In this work, we propose a deep-learning based
super-resolution (SR) framework, combined with non-rigid respiratory motion
compensation (SR-CMRA), to shorten the acquisition time to <1min. A 16-fold
increase in spatial resolution is achieved by reconstructing a high-resolution
CMRA (1.2mm3) from a low-resolution acquisition (1.2x4.8x4.8mm3,
50s scan).
Introduction
3D whole‐heart coronary MR angiography (CMRA) has
shown significant potential for the diagnosis of coronary artery disease (CAD).
The acquisition of 3D whole-heart CMRA remains lengthy, as high-resolution data
needs to be acquired for quantification of luminal stenosis. Scan time
reduction has been previously achieved by combining undersampling with
respiratory non-rigid motion correction enabling free-breathing 3D isotropic CMRA
within ~10min scan time1,2. Recently, deep learning-based undersampling
reconstruction methods have been proposed to shorten reconstruction time and
enabling high-resolution scans in ~7min predictable scan time3. However,
spatial resolution is still limited compared to coronary CT angiography (~0.6mm3)
and scan time remains relatively long.
An alternative approach for accelerating the image
acquisition while simultaneously increasing spatial resolution exploits deep learning-based
super-resolution4. Images are acquired in low-resolution (with or
without imaging acceleration) and retrospectively reconstructed to the
high-resolution target in a single image super-resolution setting.
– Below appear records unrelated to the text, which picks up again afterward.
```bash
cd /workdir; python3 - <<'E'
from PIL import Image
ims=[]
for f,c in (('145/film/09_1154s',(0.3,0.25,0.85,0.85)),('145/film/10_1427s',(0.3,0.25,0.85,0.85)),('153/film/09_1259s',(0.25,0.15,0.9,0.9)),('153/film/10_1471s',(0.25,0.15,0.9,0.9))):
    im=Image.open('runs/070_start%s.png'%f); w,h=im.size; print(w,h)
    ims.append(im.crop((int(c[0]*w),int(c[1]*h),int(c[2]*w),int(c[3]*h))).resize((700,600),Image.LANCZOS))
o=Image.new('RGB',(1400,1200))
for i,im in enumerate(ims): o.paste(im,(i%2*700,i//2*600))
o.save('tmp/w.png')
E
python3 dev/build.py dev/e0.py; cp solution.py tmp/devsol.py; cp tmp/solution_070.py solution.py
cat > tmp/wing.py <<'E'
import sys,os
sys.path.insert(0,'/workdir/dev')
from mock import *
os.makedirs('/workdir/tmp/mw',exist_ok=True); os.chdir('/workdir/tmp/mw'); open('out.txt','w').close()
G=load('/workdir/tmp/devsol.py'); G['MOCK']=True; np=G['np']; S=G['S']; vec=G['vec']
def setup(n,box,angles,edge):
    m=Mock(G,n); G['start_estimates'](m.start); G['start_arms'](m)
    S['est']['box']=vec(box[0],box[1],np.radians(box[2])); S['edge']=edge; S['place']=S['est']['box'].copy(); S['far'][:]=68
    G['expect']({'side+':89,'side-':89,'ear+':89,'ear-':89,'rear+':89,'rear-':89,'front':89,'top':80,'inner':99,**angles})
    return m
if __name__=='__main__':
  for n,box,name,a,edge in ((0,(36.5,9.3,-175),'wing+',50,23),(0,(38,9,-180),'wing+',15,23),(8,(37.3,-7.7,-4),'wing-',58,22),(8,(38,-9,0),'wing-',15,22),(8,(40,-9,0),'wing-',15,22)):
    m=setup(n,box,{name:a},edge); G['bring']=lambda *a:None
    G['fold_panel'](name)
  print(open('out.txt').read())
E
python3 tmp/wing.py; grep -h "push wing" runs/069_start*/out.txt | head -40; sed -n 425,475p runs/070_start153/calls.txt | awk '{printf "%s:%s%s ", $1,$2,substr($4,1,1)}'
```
Different
deep learning strategies have been employed to utilize spatio-temporal
information sharing on a patch- or image-level5-8.
In this work, we propose a deep learning-based super-resolution
framework, combined with non-rigid respiratory motion correction (SR-CMRA),
to further shorten the acquisition time. Furthermore, in contrast to previous
methods, we propose a deep-learning generative adversarial super-resolution
network that generalizes to different input resolutions and can operate on an
image or patch-level enabling flexible integration into either image or
patch-based reconstruction methods. In this study, we analyse the proposed
method for a 16-fold increase in spatial resolution by reconstructing a
high-resolution (HR) CMRA (0.9mm3 or 1.2mm3) dataset from
low-resolution (LR) acquisitions (1.2x3.6x3.6mm3 or 1.2x4.8x4.8mm3;
superior-inferior x left-right x anterior-posterior). The supervised SR-CMRA
was trained in a cohort of 47 CMRA patients with suspected CAD whereas testing
was performed in retrospectively downsampled images (LR: 1.2x3.6x3.6mm3 and
1.2x4.8x4.8mm3) of 5 patients to quantify performance and in 5
prospectively acquired patients with a LR CMRA acquisition (LR: 1.2x4.8x4.8mm3)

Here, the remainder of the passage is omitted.